Oyster #96: Vincent Gallo
"Meanwhile, I was fucking all the girls, teachers and moms, and no one knew about it."
For Oyster #96, we interviewed Vincent Gallo about what New York used to be, getting teased in school and how Angelica Huston almost legged it from the set of Buffalo 66 – all without the aid of a Dictaphone or note-pad: Vincent Gallo has been busy. In addition to working on a slew of new movies — including one that he wrote, funded, directed, starred in and then forbade anyone from seeing (Promises Written in Water) — he was also shot recently by Anton Corbijn for the latest G-Star RAW campaign. Gallo’s unorthodox and authentic appeal is the perfect match for the brand; in fact, it’s at their headquarters that I met him for an interview — but first, a little backstory. In the early 2000s, my friend and neighbour Janet would sometimes ask me to babysit her cats. On one occasion I was lounging in her spacious Chinatown loft, gently petting Hoopy while systematically drinking the liquor cabinet dry, when the phone rang. I’d been instructed to let all calls go to the answering machine, so I took another sip of my afternoon cocktail and waited for the beep. “Hi Janet,” the message began, “this is Vincent. Call me when you get this. I’m in town and it’d be great to see you.” I sat bolt upright and sprayed Hoopy with Mai Tai in the process. There was no mistaking that whiny New York drawl — turned out Janet was friends with Vincent Gallo. Fast-forward nearly a decade, I’m standing in the G-Star offices and have just been told that I will not be able to record my interview with the actor. “I’m sorry,” says the denim-clad G-Star rep, “we had no idea.” “No problem,” I say with a smug smile, confident that this rule will not apply to me once Gallo learns we have a mutual friend. Eventually my name is called and I’m shown into a conference room with a long grey table at which Gallo sits sipping tea. He rises to shake my hand, smiles, and says, “Hello.”

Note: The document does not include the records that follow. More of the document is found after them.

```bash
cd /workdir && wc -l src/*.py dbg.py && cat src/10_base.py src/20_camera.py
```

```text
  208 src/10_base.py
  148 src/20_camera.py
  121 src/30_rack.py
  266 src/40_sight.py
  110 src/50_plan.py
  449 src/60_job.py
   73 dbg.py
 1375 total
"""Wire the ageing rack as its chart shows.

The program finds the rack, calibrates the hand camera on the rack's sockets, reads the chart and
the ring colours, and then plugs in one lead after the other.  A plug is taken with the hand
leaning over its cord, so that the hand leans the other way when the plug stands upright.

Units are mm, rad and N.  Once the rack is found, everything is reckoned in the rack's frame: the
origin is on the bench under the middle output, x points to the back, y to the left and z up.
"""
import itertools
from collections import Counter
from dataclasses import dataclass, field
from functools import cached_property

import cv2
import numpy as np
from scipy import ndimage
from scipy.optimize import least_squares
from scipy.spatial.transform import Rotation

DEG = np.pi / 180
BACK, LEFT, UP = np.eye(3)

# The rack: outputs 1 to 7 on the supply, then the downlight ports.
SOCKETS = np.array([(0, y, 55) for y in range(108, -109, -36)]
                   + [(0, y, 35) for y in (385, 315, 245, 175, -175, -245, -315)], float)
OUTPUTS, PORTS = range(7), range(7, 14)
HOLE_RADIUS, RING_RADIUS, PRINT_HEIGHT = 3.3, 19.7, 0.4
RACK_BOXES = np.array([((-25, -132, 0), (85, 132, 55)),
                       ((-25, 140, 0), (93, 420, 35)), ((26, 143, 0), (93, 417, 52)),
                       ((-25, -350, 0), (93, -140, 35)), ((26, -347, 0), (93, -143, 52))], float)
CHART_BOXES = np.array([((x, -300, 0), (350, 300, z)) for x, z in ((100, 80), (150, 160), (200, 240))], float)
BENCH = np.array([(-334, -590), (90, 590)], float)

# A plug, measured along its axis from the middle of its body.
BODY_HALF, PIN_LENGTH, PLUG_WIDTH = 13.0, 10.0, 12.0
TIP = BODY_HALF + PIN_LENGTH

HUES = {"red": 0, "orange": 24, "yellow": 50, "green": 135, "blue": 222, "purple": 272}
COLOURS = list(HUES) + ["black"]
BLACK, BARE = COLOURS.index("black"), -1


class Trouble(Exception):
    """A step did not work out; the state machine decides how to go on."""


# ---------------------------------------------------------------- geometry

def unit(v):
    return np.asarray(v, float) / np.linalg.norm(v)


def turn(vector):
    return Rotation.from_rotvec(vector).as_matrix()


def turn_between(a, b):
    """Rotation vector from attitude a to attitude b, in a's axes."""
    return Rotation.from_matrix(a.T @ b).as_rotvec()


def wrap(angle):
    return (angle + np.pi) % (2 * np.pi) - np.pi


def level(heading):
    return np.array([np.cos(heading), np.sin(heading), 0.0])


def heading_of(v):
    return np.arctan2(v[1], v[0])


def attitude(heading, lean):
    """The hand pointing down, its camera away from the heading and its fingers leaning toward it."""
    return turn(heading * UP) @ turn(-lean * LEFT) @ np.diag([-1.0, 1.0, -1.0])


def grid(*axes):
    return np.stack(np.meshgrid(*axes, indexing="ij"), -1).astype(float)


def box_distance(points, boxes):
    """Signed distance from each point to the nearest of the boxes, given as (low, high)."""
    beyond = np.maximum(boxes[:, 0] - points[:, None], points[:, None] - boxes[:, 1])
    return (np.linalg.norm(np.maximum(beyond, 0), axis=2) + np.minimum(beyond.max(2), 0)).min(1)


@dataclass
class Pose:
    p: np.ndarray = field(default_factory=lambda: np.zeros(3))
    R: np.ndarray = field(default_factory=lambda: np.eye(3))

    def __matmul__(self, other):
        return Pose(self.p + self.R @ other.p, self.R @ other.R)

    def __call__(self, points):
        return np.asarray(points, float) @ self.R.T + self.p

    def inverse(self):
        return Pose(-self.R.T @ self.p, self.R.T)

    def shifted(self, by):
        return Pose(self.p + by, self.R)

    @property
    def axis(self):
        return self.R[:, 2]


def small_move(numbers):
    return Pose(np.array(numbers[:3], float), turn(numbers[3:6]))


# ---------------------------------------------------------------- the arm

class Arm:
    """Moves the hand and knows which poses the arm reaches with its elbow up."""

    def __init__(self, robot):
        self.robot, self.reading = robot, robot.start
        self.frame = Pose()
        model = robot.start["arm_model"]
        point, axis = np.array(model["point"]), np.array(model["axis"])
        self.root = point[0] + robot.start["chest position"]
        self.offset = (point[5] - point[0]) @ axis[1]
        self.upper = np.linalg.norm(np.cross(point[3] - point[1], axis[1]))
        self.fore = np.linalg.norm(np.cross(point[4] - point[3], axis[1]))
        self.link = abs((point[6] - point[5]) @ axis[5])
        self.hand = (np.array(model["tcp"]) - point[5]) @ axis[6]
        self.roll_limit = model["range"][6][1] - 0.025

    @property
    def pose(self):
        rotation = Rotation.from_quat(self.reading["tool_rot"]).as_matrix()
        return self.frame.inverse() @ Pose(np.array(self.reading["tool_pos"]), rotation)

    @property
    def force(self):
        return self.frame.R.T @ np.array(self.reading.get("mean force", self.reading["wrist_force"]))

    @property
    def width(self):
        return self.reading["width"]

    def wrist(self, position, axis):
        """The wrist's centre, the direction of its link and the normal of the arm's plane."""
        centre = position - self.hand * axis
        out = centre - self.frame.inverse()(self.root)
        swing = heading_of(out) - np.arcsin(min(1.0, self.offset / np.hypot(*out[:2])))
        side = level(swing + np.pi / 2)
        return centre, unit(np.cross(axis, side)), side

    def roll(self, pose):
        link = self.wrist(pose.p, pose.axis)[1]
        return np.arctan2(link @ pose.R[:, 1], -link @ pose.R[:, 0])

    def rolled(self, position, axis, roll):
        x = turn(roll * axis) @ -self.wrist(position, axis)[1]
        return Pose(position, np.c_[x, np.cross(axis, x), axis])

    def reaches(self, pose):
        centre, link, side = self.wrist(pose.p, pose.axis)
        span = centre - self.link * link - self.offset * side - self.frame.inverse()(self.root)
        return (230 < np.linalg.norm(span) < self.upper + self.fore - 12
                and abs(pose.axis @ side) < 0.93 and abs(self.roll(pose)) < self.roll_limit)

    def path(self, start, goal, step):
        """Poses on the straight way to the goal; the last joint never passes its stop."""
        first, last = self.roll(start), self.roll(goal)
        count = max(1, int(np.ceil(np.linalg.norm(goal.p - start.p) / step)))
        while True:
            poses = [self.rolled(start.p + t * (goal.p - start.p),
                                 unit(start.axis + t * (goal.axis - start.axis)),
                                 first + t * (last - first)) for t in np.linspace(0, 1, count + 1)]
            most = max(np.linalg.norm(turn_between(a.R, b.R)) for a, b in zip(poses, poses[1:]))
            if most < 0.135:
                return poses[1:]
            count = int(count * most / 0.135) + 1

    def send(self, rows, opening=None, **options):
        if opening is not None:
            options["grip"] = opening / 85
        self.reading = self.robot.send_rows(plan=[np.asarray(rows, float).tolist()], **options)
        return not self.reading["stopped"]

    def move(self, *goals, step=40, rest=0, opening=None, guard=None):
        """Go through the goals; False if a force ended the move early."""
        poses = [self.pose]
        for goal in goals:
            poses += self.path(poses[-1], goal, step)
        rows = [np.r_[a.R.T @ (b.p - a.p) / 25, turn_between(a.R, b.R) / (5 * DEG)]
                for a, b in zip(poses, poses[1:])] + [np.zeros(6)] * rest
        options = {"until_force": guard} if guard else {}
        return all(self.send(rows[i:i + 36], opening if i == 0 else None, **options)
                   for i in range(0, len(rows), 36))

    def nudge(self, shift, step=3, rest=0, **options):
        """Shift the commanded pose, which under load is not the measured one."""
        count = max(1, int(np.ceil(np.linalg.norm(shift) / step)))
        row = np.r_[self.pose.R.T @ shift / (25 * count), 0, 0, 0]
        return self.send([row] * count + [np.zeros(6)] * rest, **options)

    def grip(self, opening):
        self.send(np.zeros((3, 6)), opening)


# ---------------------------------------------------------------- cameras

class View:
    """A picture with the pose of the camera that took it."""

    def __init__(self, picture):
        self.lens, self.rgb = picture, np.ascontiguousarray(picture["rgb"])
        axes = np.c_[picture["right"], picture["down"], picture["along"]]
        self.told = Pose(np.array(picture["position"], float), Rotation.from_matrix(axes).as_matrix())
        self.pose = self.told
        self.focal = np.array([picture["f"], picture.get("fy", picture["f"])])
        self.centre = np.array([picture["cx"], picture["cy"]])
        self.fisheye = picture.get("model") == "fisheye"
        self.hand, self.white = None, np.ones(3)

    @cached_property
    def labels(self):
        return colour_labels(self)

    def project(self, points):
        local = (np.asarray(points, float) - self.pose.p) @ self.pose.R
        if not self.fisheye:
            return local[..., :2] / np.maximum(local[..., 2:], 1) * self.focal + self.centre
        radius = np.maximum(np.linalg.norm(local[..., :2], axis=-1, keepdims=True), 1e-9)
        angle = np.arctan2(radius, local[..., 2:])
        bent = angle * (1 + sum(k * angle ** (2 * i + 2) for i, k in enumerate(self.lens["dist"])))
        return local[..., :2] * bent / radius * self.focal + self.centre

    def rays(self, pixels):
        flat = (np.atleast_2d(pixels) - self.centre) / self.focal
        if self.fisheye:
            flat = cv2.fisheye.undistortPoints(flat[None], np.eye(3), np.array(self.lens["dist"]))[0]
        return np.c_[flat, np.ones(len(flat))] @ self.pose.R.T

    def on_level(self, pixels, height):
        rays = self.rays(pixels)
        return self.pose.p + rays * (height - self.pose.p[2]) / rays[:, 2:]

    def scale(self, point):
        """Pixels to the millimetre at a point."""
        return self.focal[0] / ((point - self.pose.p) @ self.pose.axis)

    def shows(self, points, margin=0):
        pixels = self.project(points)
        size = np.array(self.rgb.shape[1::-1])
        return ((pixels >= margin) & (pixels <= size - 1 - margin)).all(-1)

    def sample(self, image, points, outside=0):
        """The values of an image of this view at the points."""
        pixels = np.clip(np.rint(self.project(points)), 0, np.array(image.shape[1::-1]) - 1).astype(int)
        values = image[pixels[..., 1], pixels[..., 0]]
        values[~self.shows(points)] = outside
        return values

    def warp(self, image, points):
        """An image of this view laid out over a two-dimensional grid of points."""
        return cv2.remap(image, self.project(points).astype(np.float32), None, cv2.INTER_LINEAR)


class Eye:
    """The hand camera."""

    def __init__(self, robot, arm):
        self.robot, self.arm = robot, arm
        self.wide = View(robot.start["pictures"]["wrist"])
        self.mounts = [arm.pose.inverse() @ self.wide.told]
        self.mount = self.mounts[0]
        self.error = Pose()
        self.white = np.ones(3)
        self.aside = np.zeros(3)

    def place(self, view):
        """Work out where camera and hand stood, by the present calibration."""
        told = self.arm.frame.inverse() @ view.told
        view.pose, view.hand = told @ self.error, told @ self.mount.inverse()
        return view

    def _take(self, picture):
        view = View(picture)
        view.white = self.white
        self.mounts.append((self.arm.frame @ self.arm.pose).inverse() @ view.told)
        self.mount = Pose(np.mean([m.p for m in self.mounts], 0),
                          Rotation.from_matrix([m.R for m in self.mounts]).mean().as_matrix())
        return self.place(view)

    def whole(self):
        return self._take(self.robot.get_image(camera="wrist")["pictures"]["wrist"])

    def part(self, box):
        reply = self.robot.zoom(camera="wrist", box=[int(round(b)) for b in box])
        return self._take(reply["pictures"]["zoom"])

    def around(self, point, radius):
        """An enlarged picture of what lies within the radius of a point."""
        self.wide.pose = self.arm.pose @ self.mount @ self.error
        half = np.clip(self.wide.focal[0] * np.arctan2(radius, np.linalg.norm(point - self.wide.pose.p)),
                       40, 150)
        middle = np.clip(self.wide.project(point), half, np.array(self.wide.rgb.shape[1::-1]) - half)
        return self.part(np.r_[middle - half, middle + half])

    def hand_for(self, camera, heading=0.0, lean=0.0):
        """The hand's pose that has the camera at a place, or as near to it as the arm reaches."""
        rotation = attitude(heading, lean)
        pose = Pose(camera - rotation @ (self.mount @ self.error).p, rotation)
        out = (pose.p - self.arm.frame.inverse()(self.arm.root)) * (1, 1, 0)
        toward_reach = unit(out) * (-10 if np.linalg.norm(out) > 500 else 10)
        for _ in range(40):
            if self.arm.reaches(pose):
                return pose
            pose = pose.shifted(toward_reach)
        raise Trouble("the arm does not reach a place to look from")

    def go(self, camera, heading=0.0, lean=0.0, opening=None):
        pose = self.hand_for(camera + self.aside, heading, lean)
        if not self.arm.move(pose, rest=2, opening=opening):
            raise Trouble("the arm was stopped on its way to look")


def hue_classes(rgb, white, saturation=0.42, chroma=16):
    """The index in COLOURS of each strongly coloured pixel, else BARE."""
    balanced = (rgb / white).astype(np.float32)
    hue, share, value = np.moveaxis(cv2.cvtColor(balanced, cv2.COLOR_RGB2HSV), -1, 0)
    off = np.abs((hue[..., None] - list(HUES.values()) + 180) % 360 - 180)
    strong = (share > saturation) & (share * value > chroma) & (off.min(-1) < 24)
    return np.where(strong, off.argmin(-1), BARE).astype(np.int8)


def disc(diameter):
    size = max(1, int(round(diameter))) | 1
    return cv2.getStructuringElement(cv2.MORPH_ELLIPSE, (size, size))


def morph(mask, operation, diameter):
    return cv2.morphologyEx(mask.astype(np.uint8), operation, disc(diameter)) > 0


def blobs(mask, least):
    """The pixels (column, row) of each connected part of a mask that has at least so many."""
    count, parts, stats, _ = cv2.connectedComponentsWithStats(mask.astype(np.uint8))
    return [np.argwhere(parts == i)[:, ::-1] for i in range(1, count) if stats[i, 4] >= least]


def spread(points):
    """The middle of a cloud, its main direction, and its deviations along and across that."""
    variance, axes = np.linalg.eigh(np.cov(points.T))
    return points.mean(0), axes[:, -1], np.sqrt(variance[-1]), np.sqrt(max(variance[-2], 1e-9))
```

His eyes are very blue and, though his long hair is streaked here and there with silver, he looks much younger than his 50 years. “Hey, man,” I say, presumptuously, “Janet says ‘hello’.” “Janet?” His eyes light up. “Janet!” He loves Janet! “How is she? What’s she doing?” He calls her from time to time, but she never gets back to him. I tell him she’s doing fine, working hard, has a new boyfriend. I also tell him about my babysitting the cats and hearing his message, and how cool it is that the whole thing has come full circle. “Funny old world, right? Hey, would it be OK if I broke out the Dictaphone?” I ask. “No!” he says, recoiling a little. My knowing Janet had perhaps softened the famously prickly Gallo, but it wasn’t going to allow me to record the interview. Taking notes was not going to happen, either, and nor was directing the conversation anywhere that disinterested Gallo (‘So, how do you like living in LA?’). Here then, from memory, are the things he told me. First he spoke of old New York — the New York he moved to from Buffalo in the late seventies to be a part of. There were piano bars, pubs, dive bars, clubs, and then there were the underground clubs. This was the birthplace of No Wave, a scene with no derivative source — a scene that could only happen in New York. The album No New York is testimony to that. He spoke of his band at the time, Gray, and his time with Jean-Michel Basquiat. Then, suddenly, he jumps to punk. “The Ramones wanted to be the Bay City Rollers and Alice Cooper at the same time,” he says, staring at me. “I mean, can you believe that?” And then, “Hip hop,” he says, “was invented by Puerto Ricans.” He was there when it happened, in 1978. Fashion at that time was incredible as well. Fashion in the early eighties, man — the crazier the better. He wore a piece of Formica around his neck, as wide as his shoulders. ‘Prince Vince’ it read, hanging from his chain. Everyone thought it was cool. He jumps from his seat now, and does a hilarious imitation of his younger self swaggering through downtown Manhattan: “What’s up?”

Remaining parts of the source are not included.